Das System kostet 1500 Euro plus 500 Euro für den Einbau Solange allerdings nicht klar ist, wie die Politik das Problem mit den NOx-Emissionen lösen will, weiß kein Anbieter, ob sich der Einstieg in die Produktion lohnt. Der Baumot-Chef ärgert sich: „Die Politik muss endlich eine Entscheidung treffen. Im Moment wird von einigen Verantwortlichen verzögert und taktiert – und das alles auf dem Rücken der Leute, die einen Diesel haben. Es kann aber nicht sein, dass der Endkunde, der unschuldig an der Misere ist, am Ende zahlt. Eine Regelung sollte meiner Ansicht nach so aussehen: Der Hersteller zahlt die Hardware, und der Gesetzgeber gibt etwas für den Einbau dazu.“
Den Preis des Bau-mot-Systems kalkuliert das Unternehmen mit etwa 1500 Euro; hinzu kommen etwa 500 Euro für den Einbau. Aufgrund der geringen Abmessungen gehen die Rheinländer davon aus, dass ihr SCR-Katalysator, der mit Harnstoffeinspritzung arbeitet, in alle gängigen Dieselautos eingebaut werden kann. Dahinter macht der ADAC freilich ein Fragezeichen.

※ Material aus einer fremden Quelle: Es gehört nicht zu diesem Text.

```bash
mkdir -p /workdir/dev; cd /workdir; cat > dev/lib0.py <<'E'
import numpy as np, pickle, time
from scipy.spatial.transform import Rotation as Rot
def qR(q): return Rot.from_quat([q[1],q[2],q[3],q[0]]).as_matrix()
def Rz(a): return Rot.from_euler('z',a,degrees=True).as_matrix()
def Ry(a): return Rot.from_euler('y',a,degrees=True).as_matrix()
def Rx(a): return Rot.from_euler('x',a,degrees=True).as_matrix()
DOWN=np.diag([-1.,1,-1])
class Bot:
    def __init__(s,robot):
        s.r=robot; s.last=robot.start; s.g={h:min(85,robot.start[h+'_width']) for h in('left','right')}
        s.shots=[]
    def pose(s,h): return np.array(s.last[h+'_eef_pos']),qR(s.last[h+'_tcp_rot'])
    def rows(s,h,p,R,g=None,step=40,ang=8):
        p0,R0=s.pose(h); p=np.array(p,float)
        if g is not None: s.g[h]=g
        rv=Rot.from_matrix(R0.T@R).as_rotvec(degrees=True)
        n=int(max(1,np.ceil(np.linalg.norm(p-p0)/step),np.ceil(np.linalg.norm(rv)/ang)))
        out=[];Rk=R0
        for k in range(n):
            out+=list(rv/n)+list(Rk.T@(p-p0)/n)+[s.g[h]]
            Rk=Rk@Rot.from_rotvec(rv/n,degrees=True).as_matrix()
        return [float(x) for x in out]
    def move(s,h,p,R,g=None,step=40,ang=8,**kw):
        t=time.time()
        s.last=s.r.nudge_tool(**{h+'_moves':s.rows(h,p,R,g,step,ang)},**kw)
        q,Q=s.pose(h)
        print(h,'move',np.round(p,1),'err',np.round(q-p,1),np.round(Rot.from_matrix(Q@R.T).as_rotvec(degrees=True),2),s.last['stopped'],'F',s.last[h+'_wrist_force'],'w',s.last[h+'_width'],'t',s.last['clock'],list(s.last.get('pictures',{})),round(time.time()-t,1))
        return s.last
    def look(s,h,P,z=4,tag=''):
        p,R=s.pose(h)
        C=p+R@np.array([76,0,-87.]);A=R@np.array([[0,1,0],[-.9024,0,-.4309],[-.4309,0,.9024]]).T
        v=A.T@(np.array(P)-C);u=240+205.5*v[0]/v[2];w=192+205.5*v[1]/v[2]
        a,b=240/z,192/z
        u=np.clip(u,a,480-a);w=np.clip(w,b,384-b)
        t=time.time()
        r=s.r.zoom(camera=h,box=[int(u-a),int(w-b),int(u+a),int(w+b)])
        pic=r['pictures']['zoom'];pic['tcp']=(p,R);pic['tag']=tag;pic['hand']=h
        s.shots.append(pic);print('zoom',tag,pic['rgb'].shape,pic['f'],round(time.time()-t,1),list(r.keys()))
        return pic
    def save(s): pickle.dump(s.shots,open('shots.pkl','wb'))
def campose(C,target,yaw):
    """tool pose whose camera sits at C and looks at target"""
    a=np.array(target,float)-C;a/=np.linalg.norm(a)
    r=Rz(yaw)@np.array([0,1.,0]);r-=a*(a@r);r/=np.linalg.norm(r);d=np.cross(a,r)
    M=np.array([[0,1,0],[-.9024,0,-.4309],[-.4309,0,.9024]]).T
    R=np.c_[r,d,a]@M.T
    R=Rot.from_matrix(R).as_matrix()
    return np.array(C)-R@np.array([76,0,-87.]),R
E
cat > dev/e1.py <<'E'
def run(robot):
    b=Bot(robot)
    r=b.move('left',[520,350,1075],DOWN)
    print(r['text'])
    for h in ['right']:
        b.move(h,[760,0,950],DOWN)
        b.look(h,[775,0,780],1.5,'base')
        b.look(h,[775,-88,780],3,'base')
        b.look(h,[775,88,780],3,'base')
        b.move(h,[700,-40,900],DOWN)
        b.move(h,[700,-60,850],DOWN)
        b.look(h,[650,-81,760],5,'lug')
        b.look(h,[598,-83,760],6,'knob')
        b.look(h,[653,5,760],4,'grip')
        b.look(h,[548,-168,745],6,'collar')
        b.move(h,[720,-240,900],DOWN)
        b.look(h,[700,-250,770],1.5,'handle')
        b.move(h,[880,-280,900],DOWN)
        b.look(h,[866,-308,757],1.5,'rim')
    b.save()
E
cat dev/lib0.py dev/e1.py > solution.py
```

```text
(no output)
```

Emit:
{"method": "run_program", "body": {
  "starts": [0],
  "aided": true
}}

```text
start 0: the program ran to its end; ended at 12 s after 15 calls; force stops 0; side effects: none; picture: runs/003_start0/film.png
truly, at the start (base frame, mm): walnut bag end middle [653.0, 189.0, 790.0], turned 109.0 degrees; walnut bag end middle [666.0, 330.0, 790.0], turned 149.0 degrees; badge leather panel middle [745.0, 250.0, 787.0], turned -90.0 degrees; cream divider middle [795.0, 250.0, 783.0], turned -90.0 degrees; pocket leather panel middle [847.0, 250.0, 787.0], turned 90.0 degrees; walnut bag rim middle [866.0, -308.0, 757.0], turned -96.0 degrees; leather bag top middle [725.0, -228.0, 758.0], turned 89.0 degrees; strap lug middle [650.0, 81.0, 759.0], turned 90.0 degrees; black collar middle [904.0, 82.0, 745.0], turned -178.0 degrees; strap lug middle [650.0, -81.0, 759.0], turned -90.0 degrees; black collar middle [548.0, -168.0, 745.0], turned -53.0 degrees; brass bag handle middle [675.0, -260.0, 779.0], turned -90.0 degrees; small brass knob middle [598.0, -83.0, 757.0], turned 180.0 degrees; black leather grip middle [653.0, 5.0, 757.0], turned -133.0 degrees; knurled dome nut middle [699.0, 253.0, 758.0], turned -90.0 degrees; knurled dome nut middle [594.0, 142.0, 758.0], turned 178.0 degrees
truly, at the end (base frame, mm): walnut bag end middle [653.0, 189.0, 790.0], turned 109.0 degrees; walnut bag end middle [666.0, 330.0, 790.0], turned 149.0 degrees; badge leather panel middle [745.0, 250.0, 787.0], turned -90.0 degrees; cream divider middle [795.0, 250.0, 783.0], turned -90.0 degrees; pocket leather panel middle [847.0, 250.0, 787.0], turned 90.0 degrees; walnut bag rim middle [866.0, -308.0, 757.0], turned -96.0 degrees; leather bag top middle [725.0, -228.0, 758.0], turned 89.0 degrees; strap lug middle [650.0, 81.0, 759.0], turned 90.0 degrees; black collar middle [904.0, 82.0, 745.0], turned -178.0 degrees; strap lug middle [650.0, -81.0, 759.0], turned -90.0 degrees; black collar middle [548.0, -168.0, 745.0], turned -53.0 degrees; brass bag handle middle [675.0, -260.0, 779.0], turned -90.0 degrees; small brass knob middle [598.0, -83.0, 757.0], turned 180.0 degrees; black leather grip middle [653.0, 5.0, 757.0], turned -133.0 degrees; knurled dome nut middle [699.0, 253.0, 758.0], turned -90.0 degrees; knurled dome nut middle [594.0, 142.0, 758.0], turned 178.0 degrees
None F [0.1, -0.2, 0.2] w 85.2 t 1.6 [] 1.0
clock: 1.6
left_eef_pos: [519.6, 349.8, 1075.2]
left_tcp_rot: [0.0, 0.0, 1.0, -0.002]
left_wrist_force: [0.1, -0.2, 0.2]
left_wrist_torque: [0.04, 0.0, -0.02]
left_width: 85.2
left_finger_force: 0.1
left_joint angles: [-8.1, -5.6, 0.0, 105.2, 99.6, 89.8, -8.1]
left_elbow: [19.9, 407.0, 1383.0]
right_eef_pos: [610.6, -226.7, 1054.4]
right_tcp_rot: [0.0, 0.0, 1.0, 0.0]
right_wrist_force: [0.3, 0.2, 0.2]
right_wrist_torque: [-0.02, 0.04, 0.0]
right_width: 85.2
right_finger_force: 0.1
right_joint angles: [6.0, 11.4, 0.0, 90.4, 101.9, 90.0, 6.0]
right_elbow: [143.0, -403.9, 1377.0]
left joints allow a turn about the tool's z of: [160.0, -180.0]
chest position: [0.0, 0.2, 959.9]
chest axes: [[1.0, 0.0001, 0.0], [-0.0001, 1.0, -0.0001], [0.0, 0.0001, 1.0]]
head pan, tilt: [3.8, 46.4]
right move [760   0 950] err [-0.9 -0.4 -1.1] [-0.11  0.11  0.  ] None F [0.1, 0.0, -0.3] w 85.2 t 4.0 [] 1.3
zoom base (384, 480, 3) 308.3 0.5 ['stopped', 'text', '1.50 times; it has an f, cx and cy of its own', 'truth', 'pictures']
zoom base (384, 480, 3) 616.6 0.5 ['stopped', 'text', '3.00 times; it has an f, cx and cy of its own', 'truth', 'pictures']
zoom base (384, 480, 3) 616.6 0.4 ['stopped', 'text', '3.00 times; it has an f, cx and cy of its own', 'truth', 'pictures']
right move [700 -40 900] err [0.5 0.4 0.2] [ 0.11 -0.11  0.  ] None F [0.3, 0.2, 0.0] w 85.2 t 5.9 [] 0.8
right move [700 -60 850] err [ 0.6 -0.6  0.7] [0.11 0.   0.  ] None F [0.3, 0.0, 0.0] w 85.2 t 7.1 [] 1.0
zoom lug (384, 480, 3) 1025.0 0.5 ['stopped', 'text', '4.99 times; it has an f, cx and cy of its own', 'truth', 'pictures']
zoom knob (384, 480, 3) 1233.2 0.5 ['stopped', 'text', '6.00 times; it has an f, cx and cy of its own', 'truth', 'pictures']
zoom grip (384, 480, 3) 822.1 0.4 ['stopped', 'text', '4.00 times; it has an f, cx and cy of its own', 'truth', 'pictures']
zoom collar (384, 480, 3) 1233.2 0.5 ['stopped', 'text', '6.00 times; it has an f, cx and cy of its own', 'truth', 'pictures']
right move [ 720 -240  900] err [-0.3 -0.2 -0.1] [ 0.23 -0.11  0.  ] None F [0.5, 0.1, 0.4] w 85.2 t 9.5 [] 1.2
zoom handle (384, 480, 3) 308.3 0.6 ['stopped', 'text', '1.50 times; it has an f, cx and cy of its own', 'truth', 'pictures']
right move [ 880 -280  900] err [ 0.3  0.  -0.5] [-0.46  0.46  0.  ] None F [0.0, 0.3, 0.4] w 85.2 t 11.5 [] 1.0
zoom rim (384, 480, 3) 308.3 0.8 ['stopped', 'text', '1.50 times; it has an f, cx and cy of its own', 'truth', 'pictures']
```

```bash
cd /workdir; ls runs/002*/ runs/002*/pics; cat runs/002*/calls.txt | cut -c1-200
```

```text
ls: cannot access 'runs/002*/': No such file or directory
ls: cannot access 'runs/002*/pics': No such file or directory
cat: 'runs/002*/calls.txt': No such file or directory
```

Nach dem Erfolg in London winken Folgeaufträge
Baumot hat seit 2011 einige Millionen Euro in die Entwicklung von BNOx gesteckt, das weltweit in etwa 100 Nutzfahrzeugen im Einsatz ist. Aus diesem Geschäft kommt Baumot, genauer gesagt aus dem Baumaschinenbereich – worauf der Name hindeutet, der für Baumaschinen und Motoren steht. Der Vorteil, auf den das Unternehmen setzen kann: „Bei Baumaschinen geht es um kurze Einsätze und um kalte Temperaturen. Das ist mit Blick auf Abgas die Höchststrafe“, sagt Hausser. Personenwagen hatten die Entwickler eigentlich nicht auf dem Radar. „Wir sind davon ausgegangen, dass eine Nachrüstung hier kein Thema sein würde“, sagt Hausser. „Aber dann kam der Fall Volkswagen.“
Die Investoren haben Druck gemacht Schneller als bei Personenwagen geht es gegenwärtig bei Nutzfahrzeugen voran. In London hat Baumot gerade zusammen mit drei weiteren Anbietern von der Dachorganisation für die Koordination der Verkehrssysteme der Stadt, Transport for London (TfL), den Auftrag für die Umrüstung von 5800 Stadtbussen auf Euro 6 bis 2019 erhalten. Hausser hofft auf Folgeaufträge in England, zum Beispiel in Birmingham, und auf ähnliche Projekte in Deutschland. Baumot stellt die Abgasreinigungssysteme nicht selbst her, sondern konzentriert sich auf die Entwicklung in Zusammenarbeit mit Partnern und hält dann die Patente. Die Produktion übernehmen Auftragsfertiger.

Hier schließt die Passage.